Sunday 10 February 2008

Life and Times of Sameer Wadhera

I normally do not take names of people I know on my blog, but my friend, SW needs help. He might look like a stale idli today but there was a time when he was a bright young MBA from Delhi; on the verge of bagging a dream assignment in a large IT company(which recruits trespassers). I believe his interview at campus, went something like this:

HR head: We are making an offer to you because you're name starts with S. Are you locationally mobile?
SW: Yes of course. I have always wanted to go out there and see the world. See real India. Sometimes I feel I was born to travel.
HR: hmm. We might have an opening in a project in Boston, which we need to fill urgently. How soon can you join us?
SW(holding back tears): If I run, I can reach the airport in 45 minutes.

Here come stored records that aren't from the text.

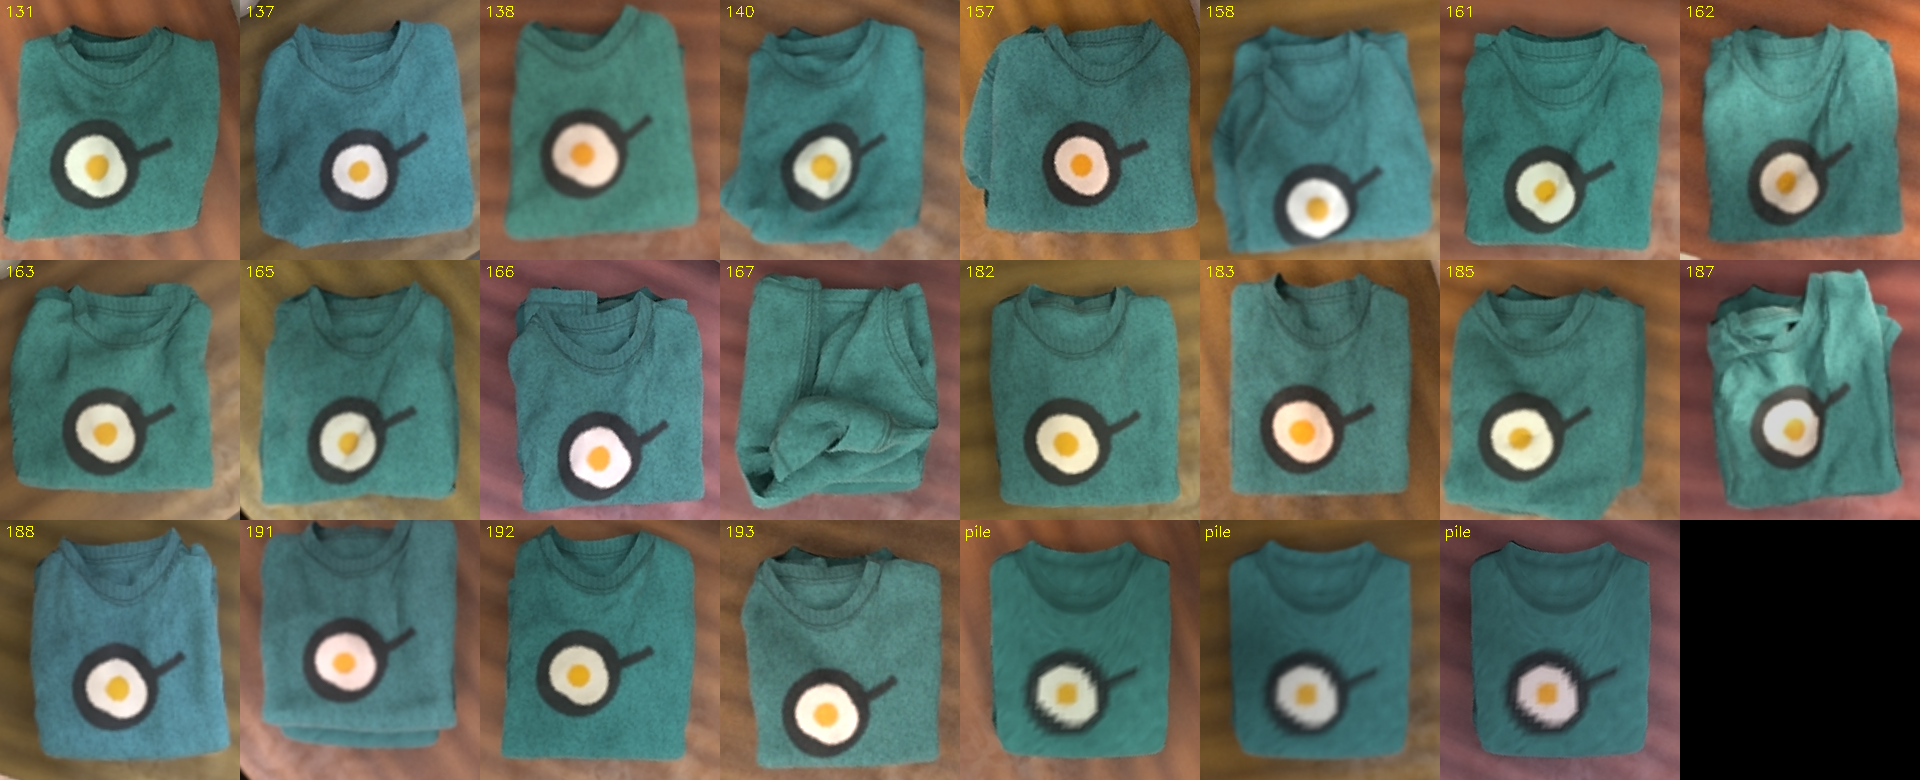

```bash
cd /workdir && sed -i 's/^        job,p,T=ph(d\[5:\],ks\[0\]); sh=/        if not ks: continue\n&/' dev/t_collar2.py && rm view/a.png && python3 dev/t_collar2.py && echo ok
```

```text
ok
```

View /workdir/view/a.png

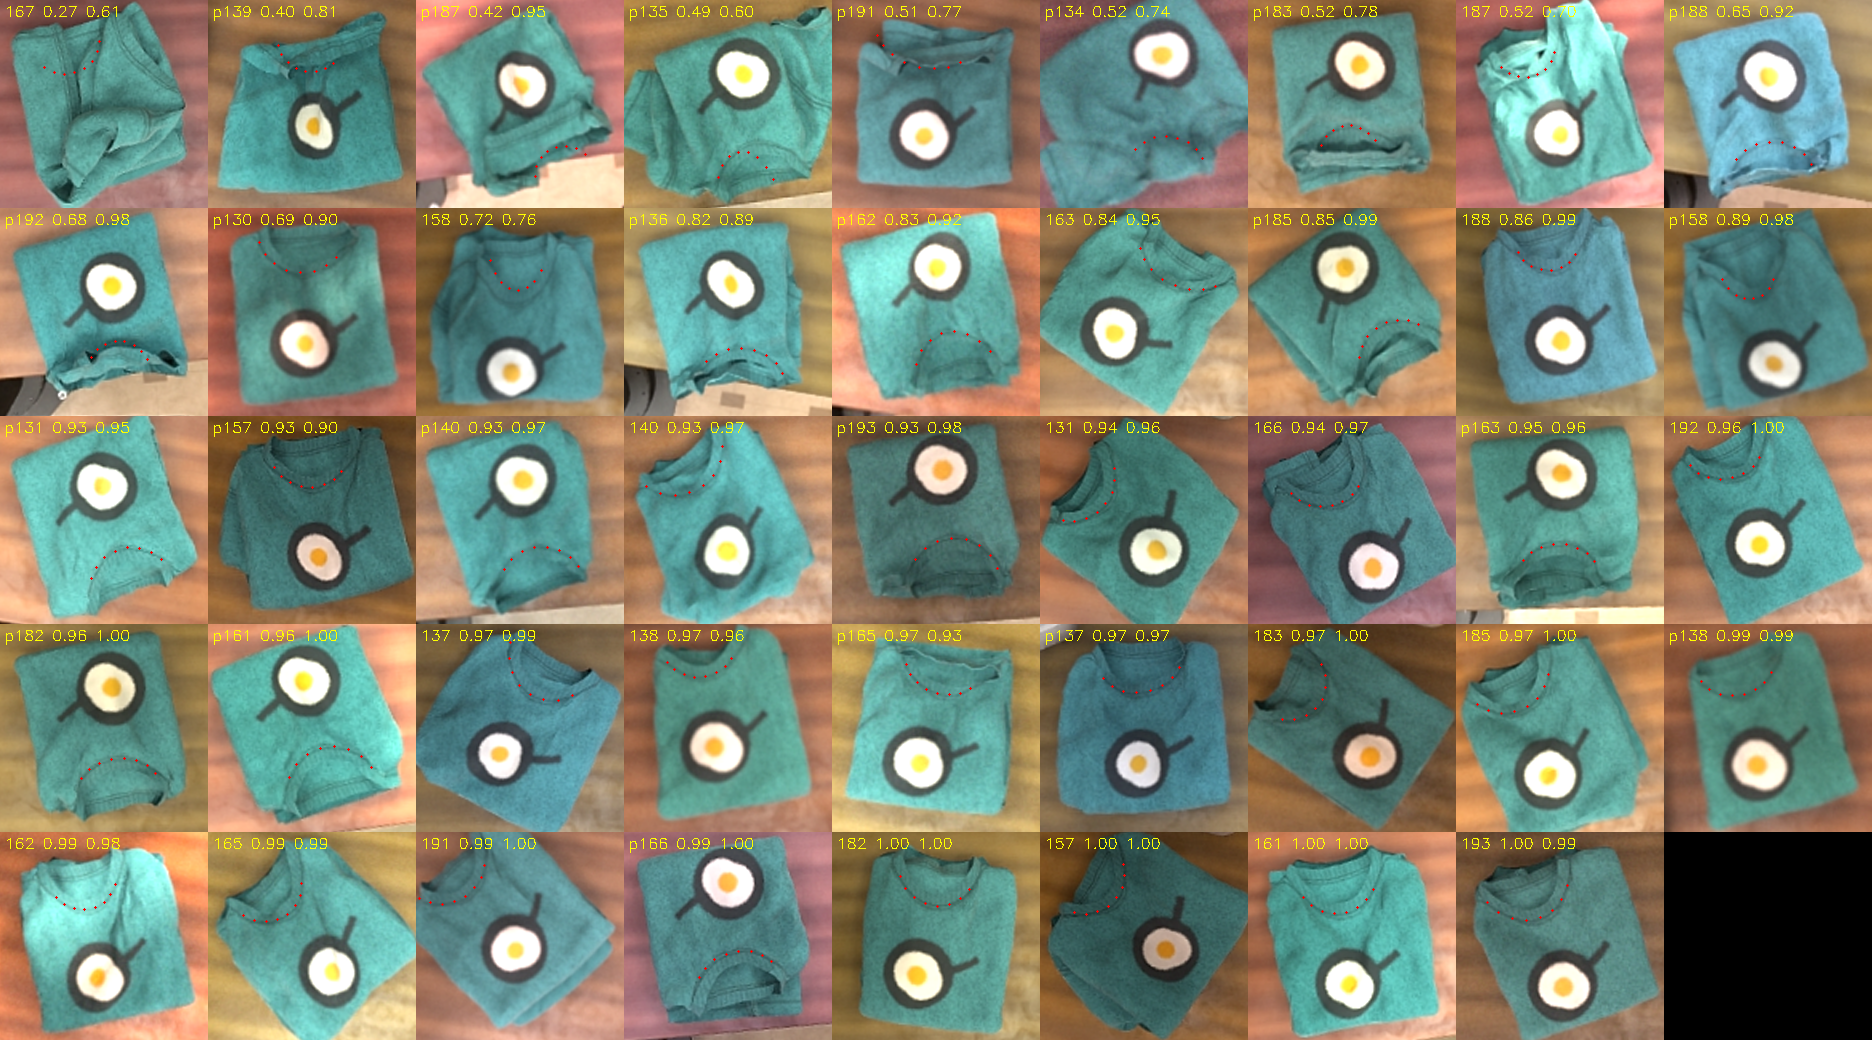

Later it turned out that due to a sadistic slip of tongue, the HR head said Boston when he actually meant Bomanahalli. Soon enough, SW landed in Bangalore and thus his tryst with the South began. Never quite able to adjust to the Southern way of life, his luck too deserted him.

He spent the next one year waving his colleagues goodbye at the Bangalore International airport, going off on one on-site project after another. He was often found riding on empty airport trolleys going wheeeeeeeeeeee.

Disgusted with life, he decided there was only one thing a man could do, Go home to mama. He promptly quit his job and began searching for a new one in Delhi. He approached a large Indian private bank which recruits apes because they resemble humans. They offered him a job and promised a Delhi posting. But after a month of dilly dallying informed him that they had lost his offer letter(true incident).

Help and job less, his priorities had become clear as he approached a large FMCG company for an interview:
HR head: So what are your strengths?
SW: I can goto Delhi by road, air and bus.
....
HR: Interesting, so how did you handle the client dissatisfaction with project delays?
SW: I went to Delhi.
.....
HR: So where do you see your....no wait. Is there anything you want to ask us?
SW: Where is Qutab Minar located?
....
HR: You seem like an interesting fellow. We are making you an offer. You will be Area Manager Coastal Andhra based in Vijaywada.
SW:Isnt that in Mars? Theres no life there!
HR: Bwahahahahaha*
(*-Unknown to SW, all HR people
are from Mars)

A very dejected SW reluctantly packed his bags and landed in Vijaywada. The hectic sales job soon took its toll on him. They made him travel so much that he had problems traveling to the bathroom. All the while hoping that a 'North' job will soon come his way. At one time last year, there were more resumes of SW floating than rumours of AbhiAsh wedding.

A large paint company took pity on him and gave him a job, then sent him to Delhi. SW was almost scared about how happy he was. After a few weeks of bliss they called him to say, 'Did we say Delhi, we meant Cochin actually.' With every effort to go up north, fate had cruelly sent him further down. After a few months in Cochin he decided to give it one last shot and speak to his HR. But the HR community had got wind of his condition and played upon his fears.

SW: Sir, I would like to go to a north location.
Evil HR Head no. 3- I know.
SW: You know?
Evil HR Head no. 3: I also know that Sriperembudur has excellent medu vadas.
SW: You cant do this to me. My father knows people in NHRC*
Evil HR Head no. 3: I know the HR head there.
(*-National Human Rigts Commission)
Recently when work took SW to Kanyakumari, he felt strangely at peace. He knew he simply could'nt go any further down. Today SW lives a contended man in Cochin. He has joined 'Learn Malyalam in 30 years' classes and thinks coconuts are sexy. He likes lifting his dhoti too. But sometimes in his sleep he mumbles, Dilli Chalo.